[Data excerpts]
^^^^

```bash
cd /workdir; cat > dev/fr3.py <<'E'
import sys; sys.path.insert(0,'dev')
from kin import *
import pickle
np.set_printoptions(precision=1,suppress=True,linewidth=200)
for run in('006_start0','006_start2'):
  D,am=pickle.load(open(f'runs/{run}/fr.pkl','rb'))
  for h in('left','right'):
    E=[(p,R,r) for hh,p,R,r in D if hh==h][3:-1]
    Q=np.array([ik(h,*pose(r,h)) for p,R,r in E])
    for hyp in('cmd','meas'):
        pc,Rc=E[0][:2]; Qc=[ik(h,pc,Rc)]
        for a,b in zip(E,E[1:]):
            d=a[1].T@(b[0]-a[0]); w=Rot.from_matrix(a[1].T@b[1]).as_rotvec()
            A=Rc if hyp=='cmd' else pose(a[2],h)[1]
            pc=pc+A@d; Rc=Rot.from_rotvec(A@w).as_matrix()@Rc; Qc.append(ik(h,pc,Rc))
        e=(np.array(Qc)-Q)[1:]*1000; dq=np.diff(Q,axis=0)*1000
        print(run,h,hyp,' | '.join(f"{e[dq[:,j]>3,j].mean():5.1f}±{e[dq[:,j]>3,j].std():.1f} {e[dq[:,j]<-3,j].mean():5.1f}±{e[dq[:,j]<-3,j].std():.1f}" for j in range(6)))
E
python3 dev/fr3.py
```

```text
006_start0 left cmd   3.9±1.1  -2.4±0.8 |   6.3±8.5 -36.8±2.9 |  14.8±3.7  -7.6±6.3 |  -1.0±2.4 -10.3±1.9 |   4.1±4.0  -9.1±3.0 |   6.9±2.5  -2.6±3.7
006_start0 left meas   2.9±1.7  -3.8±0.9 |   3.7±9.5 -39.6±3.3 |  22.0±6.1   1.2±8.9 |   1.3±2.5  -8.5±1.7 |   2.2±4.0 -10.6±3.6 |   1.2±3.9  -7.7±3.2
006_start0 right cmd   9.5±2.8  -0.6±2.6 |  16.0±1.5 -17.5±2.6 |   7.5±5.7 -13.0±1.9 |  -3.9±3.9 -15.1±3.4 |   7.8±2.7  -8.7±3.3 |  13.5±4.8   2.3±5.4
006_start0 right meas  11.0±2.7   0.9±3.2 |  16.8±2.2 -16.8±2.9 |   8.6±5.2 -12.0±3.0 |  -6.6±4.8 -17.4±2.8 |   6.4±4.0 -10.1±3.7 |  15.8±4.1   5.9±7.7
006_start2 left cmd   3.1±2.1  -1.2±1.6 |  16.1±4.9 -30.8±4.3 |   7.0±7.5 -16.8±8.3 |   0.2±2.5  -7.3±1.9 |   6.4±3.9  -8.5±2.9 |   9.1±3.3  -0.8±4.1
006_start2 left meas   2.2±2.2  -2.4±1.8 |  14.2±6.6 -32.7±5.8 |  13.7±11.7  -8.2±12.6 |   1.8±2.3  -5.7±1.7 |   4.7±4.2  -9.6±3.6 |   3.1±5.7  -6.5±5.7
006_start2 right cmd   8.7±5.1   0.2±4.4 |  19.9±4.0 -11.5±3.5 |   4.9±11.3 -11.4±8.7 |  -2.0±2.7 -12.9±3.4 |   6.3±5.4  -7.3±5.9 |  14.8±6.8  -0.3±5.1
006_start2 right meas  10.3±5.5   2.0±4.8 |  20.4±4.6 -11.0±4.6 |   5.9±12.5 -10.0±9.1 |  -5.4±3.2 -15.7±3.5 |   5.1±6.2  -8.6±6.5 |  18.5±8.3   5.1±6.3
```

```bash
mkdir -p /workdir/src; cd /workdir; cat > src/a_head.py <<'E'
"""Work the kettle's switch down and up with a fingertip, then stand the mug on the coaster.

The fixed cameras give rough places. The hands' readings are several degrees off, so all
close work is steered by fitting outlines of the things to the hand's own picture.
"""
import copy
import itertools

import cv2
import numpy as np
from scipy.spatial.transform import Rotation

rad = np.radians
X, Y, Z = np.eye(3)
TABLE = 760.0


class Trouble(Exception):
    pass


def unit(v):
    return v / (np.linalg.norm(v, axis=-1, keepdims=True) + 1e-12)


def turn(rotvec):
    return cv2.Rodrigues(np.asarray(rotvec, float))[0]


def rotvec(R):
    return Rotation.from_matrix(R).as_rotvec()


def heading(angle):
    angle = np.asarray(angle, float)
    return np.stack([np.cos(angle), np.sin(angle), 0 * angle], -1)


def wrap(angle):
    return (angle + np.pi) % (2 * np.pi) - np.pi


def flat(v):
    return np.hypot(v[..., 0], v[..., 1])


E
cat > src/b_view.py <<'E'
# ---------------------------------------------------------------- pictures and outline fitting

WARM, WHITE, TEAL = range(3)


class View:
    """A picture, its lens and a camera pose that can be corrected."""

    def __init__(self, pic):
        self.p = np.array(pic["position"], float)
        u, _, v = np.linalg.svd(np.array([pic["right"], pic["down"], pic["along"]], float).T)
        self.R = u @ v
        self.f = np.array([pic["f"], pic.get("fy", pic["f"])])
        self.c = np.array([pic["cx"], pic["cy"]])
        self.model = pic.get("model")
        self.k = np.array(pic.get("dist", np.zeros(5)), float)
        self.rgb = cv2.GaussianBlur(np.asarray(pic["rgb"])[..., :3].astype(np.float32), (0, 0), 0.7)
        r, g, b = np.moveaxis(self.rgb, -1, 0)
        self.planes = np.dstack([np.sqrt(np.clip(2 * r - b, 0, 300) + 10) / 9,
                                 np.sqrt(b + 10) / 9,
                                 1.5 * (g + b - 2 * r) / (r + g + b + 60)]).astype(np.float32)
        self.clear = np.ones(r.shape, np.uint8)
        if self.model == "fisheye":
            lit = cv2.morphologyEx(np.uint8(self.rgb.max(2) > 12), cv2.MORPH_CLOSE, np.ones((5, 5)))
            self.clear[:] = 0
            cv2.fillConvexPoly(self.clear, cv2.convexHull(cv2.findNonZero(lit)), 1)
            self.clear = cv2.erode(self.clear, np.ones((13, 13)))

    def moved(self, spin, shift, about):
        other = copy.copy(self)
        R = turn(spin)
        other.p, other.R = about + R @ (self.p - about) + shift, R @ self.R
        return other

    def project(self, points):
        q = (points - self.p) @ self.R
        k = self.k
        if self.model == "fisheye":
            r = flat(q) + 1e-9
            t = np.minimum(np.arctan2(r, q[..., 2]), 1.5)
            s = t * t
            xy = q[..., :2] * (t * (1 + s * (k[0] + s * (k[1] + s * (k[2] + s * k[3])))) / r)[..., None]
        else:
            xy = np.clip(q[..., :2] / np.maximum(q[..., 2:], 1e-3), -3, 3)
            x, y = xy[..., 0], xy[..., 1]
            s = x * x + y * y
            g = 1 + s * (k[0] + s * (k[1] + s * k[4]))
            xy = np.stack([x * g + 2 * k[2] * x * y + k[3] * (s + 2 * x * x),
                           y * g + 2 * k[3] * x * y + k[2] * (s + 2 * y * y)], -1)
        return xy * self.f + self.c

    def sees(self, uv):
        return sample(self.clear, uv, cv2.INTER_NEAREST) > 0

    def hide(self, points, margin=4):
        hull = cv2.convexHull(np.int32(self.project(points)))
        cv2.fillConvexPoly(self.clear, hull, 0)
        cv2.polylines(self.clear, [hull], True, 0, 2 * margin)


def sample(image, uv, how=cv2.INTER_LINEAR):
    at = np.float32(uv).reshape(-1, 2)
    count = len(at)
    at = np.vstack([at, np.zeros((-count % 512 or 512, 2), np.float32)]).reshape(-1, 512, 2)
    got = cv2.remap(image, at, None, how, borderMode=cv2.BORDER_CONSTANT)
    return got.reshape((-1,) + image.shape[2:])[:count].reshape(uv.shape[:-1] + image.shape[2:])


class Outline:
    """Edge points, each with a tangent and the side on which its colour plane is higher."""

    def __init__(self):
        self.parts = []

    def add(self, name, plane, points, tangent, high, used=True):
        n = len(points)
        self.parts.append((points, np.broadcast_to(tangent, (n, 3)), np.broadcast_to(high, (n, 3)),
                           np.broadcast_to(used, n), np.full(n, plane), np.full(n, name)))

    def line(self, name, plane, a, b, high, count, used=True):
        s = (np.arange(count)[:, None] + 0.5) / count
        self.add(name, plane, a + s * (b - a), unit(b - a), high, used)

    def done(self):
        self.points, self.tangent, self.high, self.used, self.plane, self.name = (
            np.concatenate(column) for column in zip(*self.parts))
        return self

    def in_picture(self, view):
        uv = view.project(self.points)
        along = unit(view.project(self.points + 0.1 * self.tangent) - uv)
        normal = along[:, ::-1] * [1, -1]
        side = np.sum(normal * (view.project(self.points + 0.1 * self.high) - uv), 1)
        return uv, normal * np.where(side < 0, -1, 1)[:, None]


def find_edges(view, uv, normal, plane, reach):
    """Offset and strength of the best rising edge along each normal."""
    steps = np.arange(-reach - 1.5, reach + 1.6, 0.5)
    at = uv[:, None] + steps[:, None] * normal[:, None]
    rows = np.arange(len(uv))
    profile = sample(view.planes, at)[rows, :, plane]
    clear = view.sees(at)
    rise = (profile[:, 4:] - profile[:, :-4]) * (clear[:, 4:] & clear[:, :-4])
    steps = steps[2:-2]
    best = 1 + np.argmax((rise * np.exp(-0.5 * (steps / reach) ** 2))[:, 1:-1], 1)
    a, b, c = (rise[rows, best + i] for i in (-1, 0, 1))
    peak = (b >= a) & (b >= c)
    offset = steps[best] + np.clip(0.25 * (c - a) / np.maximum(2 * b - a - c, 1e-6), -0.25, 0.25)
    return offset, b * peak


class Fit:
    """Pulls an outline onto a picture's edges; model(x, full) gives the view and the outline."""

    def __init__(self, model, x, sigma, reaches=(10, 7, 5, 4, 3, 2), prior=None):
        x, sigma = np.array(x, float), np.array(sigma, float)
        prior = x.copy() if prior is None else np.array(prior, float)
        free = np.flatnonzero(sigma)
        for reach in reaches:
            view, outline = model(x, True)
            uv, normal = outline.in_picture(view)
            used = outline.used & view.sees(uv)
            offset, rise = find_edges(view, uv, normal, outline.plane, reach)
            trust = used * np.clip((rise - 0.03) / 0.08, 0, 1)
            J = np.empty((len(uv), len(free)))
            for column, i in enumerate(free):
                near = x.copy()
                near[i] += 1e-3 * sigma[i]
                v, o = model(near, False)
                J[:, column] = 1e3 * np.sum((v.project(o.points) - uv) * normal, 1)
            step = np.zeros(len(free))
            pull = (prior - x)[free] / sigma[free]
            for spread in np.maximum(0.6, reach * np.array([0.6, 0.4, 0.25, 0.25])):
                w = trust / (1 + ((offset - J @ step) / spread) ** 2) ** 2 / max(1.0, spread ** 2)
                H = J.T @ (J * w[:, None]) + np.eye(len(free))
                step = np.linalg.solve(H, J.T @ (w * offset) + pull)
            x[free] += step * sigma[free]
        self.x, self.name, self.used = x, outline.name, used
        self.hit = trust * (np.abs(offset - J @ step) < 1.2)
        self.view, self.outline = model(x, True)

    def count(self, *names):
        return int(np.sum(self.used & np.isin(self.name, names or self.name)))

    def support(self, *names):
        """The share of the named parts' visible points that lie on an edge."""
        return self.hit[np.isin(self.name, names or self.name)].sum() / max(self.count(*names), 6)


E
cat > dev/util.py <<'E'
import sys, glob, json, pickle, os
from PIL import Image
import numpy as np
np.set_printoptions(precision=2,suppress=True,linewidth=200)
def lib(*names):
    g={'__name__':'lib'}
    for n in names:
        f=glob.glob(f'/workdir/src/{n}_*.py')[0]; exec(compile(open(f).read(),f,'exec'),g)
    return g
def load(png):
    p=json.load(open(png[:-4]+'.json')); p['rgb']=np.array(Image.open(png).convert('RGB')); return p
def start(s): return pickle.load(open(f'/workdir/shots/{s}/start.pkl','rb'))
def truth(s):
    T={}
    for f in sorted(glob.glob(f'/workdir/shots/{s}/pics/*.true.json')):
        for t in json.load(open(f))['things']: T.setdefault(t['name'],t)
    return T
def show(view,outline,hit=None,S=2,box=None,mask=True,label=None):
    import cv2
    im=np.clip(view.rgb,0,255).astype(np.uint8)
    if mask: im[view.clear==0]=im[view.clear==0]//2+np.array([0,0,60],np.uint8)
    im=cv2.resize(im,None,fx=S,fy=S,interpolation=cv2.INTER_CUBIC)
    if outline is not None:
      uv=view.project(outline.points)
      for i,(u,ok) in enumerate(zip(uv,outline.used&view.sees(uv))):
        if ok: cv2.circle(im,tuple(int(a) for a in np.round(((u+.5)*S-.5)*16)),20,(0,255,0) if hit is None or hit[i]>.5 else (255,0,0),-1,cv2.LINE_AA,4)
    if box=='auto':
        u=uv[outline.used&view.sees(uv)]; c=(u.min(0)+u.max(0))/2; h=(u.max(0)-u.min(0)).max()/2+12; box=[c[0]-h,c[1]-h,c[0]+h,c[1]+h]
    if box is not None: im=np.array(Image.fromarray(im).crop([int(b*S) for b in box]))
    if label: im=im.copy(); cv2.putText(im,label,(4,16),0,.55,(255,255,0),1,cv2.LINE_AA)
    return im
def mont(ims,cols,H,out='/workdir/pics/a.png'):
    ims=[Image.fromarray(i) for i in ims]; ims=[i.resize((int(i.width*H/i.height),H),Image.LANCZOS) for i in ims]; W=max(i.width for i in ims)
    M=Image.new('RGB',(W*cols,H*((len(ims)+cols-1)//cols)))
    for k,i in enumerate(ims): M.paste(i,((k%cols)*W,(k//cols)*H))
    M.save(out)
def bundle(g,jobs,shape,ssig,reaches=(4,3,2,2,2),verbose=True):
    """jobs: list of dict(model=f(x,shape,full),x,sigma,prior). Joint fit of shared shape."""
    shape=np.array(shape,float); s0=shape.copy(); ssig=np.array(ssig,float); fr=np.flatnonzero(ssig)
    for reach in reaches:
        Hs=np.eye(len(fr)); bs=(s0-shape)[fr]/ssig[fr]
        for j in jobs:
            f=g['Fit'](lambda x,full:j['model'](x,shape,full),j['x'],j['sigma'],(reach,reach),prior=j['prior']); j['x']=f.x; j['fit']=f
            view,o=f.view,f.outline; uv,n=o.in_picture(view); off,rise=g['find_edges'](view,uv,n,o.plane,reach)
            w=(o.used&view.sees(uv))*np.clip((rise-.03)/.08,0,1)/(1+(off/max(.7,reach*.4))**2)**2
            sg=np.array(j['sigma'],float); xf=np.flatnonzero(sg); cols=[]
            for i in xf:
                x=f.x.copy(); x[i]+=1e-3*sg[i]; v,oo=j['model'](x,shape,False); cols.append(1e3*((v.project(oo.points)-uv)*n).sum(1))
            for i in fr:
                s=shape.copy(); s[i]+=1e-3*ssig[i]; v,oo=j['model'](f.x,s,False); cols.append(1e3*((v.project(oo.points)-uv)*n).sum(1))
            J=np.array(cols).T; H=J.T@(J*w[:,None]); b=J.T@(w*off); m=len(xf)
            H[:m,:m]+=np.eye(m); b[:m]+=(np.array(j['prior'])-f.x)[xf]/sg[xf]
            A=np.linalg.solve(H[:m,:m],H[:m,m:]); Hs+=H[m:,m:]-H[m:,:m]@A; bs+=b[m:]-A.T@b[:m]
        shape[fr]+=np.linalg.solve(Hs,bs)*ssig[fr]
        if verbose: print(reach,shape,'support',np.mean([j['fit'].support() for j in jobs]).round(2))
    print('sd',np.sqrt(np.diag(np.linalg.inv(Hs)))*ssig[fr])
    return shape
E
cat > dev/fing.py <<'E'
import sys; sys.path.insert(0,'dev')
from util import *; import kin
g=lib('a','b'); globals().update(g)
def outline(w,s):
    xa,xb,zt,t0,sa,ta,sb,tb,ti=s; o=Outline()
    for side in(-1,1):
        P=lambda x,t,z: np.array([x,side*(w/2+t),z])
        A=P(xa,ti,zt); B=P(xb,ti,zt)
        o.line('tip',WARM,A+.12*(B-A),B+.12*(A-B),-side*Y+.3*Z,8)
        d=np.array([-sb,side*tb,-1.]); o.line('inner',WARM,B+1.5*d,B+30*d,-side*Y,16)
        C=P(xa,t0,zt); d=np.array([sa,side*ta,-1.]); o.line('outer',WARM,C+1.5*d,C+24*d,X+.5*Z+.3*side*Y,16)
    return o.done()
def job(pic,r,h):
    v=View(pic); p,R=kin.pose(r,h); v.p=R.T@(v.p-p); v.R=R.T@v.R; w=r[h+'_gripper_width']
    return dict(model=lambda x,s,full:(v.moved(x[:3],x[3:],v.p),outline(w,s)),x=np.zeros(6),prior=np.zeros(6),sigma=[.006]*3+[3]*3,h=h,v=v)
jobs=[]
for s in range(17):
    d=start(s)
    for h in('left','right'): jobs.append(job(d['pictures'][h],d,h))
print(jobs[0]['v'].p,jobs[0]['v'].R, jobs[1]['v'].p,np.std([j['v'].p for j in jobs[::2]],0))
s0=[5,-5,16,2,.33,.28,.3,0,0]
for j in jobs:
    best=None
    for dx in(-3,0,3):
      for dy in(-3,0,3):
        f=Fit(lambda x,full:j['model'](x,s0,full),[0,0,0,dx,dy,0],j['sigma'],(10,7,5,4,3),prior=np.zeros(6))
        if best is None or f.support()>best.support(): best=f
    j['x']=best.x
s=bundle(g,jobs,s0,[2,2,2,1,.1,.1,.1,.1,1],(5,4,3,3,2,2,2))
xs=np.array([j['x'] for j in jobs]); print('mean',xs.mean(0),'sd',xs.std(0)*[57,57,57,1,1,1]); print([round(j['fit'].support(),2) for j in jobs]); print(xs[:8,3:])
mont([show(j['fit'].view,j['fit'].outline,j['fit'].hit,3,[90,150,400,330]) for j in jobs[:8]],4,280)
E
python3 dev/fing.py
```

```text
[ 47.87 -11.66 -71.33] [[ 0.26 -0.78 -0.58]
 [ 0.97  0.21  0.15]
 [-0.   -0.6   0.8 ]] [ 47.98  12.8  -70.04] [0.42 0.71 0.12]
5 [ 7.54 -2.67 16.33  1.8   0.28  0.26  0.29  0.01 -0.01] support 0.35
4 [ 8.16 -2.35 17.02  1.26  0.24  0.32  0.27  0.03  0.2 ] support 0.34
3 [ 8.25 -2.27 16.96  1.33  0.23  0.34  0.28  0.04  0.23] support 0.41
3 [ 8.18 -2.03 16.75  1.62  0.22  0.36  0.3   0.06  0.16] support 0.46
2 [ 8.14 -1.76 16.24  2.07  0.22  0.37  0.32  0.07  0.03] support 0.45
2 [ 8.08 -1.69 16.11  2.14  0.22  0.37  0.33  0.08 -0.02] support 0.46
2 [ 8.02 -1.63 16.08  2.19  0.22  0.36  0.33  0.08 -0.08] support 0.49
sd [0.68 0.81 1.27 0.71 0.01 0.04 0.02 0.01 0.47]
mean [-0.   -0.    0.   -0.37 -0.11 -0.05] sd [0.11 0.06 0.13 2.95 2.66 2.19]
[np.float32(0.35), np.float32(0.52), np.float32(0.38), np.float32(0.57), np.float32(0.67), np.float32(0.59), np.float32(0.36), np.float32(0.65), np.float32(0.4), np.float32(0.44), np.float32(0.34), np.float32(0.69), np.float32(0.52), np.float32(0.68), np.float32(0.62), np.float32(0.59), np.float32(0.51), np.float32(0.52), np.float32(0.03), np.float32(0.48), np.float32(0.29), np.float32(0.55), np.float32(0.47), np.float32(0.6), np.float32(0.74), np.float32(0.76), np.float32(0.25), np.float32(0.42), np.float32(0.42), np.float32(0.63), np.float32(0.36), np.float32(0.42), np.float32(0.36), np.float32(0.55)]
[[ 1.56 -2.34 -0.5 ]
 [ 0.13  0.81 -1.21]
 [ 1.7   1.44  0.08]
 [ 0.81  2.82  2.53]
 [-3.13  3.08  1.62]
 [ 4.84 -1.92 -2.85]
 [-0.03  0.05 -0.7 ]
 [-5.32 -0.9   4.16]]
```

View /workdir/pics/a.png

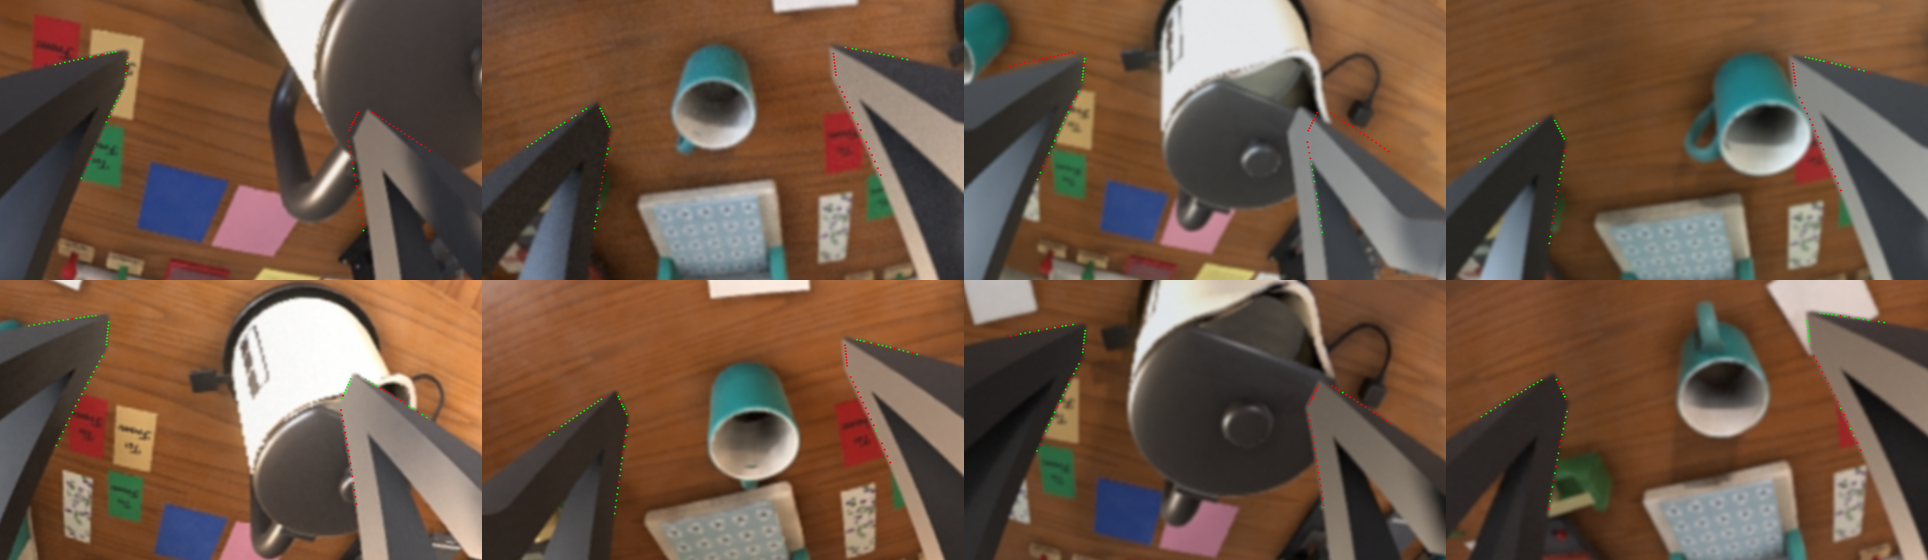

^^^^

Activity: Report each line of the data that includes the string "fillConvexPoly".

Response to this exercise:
            cv2.fillConvexPoly(self.clear, cv2.convexHull(cv2.findNonZero(lit)), 1)
        cv2.fillConvexPoly(self.clear, hull, 0)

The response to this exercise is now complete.